On set, the producer and director agreed to aim for two-and-a-half hours, and not exceed three. But during the edit Yamamoto got a pained call from Hamaguchi, saying it was running to three-and-a-half hours.

“I said something like, ‘That’s no good! We’re going to be in big trouble!’” Yamamoto laughs. “I knew the film was going to be long, but not that long.”

“I mean, this is Ryusuke Hamaguchi we’re talking about,” says Oe. “He made a film [Happy Hour] that was over five hours. I’m actually amazed he got it down to three.”

“Cutting it down to three hours was tough,” agrees Hamaguchi. “But thanks to that process, the finished product feels nice and taut.
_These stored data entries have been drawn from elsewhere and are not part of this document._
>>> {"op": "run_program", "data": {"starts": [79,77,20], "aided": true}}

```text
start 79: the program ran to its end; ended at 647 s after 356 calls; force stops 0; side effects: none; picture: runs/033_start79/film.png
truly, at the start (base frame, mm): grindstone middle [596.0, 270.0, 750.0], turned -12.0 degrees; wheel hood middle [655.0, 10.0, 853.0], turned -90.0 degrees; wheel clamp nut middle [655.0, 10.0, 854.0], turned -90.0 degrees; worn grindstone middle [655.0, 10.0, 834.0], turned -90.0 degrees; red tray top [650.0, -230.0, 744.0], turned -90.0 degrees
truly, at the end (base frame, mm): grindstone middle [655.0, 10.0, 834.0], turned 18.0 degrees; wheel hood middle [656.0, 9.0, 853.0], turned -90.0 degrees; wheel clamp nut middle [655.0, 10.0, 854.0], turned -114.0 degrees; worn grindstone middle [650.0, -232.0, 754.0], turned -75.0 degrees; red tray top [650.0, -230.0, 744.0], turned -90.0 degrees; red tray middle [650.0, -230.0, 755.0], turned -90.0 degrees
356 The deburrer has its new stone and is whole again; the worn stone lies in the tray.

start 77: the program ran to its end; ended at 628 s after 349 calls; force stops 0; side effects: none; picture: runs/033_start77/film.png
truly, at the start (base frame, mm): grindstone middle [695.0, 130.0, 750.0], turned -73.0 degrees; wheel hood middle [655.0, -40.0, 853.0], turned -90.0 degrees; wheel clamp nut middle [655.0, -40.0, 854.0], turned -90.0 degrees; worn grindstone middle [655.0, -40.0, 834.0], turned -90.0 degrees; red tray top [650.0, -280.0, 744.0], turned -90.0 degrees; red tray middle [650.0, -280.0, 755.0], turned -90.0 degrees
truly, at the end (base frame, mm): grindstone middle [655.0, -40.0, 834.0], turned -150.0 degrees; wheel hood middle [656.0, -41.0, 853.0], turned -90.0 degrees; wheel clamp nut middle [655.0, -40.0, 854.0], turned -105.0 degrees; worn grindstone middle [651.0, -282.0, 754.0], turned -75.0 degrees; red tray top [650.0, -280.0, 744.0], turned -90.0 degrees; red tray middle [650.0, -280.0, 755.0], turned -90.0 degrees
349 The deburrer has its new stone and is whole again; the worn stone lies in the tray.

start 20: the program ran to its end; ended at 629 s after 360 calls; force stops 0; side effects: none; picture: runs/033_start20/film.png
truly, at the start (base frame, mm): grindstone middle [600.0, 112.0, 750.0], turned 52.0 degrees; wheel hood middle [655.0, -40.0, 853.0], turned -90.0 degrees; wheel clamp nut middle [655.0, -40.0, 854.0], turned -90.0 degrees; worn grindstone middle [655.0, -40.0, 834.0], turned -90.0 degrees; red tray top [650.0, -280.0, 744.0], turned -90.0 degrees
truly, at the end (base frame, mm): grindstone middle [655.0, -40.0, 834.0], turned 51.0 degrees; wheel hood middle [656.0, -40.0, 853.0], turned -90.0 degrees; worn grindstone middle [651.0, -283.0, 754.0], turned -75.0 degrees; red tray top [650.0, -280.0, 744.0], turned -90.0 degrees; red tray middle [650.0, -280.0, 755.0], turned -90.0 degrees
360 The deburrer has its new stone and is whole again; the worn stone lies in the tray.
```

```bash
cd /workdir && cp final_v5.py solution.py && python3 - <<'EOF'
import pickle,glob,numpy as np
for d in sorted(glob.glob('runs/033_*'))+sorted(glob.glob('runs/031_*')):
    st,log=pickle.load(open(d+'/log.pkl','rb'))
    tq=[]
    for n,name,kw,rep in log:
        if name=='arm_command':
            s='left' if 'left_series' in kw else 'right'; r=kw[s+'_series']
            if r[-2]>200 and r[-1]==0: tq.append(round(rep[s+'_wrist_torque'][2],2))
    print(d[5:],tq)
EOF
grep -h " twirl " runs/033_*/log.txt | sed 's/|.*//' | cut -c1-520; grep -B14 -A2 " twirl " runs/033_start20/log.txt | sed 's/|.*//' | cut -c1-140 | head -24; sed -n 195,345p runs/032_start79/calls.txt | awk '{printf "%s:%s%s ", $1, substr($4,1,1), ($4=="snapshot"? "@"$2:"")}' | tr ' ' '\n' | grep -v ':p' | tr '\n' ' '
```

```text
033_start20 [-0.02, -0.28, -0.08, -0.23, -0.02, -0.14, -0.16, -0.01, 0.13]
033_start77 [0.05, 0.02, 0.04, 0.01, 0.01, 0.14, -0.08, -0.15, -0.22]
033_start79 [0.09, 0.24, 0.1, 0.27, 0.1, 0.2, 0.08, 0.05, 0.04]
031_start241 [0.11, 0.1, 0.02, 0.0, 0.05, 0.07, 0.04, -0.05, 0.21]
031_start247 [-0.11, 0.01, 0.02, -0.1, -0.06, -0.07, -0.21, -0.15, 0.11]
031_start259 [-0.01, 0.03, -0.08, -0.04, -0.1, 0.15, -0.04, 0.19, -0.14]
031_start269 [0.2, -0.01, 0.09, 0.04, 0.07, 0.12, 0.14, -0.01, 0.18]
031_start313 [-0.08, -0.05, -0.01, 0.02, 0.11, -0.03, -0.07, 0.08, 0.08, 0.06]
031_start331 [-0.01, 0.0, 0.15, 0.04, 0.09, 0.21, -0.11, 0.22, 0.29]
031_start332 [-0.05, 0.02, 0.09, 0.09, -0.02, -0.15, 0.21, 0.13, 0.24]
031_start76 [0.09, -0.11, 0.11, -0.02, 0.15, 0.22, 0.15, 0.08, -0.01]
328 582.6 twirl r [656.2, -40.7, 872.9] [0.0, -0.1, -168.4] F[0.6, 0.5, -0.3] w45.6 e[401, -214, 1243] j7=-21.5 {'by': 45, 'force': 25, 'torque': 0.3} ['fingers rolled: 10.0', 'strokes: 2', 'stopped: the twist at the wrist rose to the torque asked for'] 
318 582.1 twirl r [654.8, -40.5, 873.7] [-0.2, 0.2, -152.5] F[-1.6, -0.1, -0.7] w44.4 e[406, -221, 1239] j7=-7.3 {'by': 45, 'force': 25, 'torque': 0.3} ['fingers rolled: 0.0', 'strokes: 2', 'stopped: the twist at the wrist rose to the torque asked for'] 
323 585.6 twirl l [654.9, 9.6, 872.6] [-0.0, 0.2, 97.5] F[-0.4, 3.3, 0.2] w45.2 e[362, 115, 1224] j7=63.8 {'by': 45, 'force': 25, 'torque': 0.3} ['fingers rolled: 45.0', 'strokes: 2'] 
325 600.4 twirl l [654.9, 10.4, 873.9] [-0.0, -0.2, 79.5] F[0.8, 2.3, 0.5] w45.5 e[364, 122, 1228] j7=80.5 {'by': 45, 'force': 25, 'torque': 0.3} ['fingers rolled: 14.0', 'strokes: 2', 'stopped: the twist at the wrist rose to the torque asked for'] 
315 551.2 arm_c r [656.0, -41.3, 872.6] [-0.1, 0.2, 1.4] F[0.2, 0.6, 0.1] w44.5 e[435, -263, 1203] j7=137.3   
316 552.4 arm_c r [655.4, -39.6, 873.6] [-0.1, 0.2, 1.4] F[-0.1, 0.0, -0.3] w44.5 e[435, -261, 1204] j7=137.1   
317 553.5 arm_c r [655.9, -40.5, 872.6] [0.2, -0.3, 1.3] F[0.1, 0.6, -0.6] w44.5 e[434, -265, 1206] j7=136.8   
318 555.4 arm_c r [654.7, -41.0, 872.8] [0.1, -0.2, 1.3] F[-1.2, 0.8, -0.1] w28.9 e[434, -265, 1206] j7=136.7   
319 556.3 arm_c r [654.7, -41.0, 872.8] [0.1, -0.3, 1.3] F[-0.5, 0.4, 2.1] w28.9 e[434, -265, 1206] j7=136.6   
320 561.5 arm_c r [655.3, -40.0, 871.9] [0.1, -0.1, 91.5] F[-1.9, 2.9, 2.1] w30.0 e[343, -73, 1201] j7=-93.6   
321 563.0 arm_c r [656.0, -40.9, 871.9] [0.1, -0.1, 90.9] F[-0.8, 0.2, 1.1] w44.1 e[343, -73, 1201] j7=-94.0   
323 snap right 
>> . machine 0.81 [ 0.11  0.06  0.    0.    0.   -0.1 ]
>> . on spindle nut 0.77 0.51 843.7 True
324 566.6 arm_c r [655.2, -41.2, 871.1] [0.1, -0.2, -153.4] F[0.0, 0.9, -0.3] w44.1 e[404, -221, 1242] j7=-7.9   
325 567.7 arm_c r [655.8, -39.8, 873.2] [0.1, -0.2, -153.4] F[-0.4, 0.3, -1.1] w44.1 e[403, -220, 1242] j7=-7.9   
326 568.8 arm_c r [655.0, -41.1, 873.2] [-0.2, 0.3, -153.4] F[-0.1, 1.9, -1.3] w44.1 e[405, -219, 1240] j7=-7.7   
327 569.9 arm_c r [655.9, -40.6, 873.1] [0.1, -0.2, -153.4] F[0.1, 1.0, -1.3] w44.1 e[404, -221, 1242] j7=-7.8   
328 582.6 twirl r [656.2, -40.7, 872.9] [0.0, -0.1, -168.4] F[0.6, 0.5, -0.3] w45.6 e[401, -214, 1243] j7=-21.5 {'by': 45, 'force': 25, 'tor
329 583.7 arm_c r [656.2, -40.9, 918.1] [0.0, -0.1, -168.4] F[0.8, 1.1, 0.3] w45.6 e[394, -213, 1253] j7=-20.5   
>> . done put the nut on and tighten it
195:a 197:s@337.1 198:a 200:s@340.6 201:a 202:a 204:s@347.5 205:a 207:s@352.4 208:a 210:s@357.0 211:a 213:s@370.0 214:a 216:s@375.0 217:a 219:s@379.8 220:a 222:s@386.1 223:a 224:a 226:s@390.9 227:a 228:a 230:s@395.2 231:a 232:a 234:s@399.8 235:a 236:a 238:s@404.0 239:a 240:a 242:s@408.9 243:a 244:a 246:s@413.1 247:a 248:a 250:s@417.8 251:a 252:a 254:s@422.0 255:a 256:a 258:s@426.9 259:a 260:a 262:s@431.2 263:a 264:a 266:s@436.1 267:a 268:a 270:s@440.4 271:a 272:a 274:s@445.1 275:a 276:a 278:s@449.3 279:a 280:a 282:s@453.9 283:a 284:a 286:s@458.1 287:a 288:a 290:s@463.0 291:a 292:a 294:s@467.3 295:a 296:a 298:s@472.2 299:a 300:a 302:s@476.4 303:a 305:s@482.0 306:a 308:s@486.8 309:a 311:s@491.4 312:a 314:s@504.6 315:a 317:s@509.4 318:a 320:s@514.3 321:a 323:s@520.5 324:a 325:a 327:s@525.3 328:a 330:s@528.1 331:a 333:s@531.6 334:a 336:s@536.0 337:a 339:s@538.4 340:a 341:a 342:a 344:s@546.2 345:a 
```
There’s nothing there that isn’t necessary.”

Opening doors

Despite all the awards attention, Hamaguchi, Yamamoto and Oe do not foresee any big changes in the way they will continue to make films. “People say that being nominated [for the Academy Awards] opens up new possibilities, but I’ve never felt particularly limited in what I can do to begin with,” says Hamaguchi. “I do think this will open new doors, but I don’t want to change how I fundamentally work.”

What you make is important, but whom you make it with is also key,” says Oe, who shares an adapted screenplay Oscar nomination with Hamaguchi. “For me, making films with a team like this, who trust each other, is a bigger priority than a huge budget or anything like that.”

“It feels like we’re climbing the ladder one step at a time,” says Yamamoto. “For the next project, I’d like to assemble a budget and team that allows us to spend even more time supporting Hamaguchi’s creativity.”

And what will that next project be? “To be honest, I have no idea,” says Hamaguchi. The director, whose Berlinale 2021 premiere Wheel Of Fortune And Fantasy was also released last year, recently served on the Competition jury at Berlin, and is looking forward to sharing the spotlight as a best director nominee at the Academy Awards.

“I never imagined I would be sitting alongside directors like Spielberg, Campion, Paul Thomas Anderson and Branagh,” says Hamaguchi.

The three agree on one thing: whether in South Korea or elsewhere, they would like to have another shot at working outside Japan. “Because of the pandemic, it didn’t work out this time,” says Hamaguchi. “But if the opportunity arises, I’m very interested in giving it a try.”